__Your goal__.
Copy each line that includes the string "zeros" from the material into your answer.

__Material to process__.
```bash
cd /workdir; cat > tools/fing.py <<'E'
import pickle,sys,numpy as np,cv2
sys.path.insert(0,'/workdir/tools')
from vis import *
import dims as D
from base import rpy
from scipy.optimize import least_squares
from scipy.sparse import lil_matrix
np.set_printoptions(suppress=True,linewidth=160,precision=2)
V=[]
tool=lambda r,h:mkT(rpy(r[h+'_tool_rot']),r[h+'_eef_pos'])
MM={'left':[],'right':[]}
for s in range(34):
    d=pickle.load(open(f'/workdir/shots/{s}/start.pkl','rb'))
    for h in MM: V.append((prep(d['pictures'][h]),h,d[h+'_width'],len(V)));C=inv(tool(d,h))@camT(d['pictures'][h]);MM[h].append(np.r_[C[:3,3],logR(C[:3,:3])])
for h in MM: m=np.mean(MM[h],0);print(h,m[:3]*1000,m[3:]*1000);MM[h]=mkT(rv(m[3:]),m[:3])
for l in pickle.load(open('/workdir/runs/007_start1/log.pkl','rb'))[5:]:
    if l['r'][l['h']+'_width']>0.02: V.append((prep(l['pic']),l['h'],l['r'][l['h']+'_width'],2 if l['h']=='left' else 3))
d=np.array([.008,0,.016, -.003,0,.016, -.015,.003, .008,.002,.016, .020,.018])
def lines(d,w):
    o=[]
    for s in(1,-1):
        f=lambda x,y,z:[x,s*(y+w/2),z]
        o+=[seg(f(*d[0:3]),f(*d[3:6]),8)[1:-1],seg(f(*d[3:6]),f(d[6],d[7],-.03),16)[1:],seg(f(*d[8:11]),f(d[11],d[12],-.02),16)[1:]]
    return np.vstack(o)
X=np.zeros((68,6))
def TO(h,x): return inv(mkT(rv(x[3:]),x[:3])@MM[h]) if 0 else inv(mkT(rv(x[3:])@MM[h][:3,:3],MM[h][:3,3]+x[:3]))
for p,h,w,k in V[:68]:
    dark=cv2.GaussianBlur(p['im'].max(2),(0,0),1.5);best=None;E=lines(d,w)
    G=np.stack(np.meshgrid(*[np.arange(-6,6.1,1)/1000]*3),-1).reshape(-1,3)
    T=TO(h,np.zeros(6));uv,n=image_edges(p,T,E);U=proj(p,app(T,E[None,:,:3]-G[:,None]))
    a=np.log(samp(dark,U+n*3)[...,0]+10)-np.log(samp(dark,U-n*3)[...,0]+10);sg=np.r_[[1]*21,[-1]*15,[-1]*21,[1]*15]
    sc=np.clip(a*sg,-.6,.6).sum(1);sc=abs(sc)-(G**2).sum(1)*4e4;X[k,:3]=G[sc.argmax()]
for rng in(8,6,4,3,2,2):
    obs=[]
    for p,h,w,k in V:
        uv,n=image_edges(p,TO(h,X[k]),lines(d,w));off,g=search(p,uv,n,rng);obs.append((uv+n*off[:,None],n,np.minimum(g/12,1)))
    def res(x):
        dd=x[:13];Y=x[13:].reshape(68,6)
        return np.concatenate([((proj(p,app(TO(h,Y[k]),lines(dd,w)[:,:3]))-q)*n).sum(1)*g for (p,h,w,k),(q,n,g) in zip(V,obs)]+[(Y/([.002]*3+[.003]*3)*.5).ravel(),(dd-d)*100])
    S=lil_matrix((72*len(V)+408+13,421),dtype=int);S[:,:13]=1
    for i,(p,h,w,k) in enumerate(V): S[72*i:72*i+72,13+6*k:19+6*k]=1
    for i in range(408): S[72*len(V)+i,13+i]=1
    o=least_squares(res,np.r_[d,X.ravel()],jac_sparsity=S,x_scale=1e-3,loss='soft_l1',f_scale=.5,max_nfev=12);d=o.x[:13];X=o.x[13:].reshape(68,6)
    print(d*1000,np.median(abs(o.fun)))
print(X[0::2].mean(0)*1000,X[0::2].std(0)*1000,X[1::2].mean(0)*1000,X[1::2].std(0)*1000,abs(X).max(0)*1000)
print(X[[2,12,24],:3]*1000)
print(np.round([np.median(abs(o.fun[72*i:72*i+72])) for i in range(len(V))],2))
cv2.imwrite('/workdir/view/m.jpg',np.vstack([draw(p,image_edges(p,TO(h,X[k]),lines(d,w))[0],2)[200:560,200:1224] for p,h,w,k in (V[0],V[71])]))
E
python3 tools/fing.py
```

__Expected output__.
X=np.zeros((68,6))
    T=TO(h,np.zeros(6));uv,n=image_edges(p,T,E);U=proj(p,app(T,E[None,:,:3]-G[:,None]))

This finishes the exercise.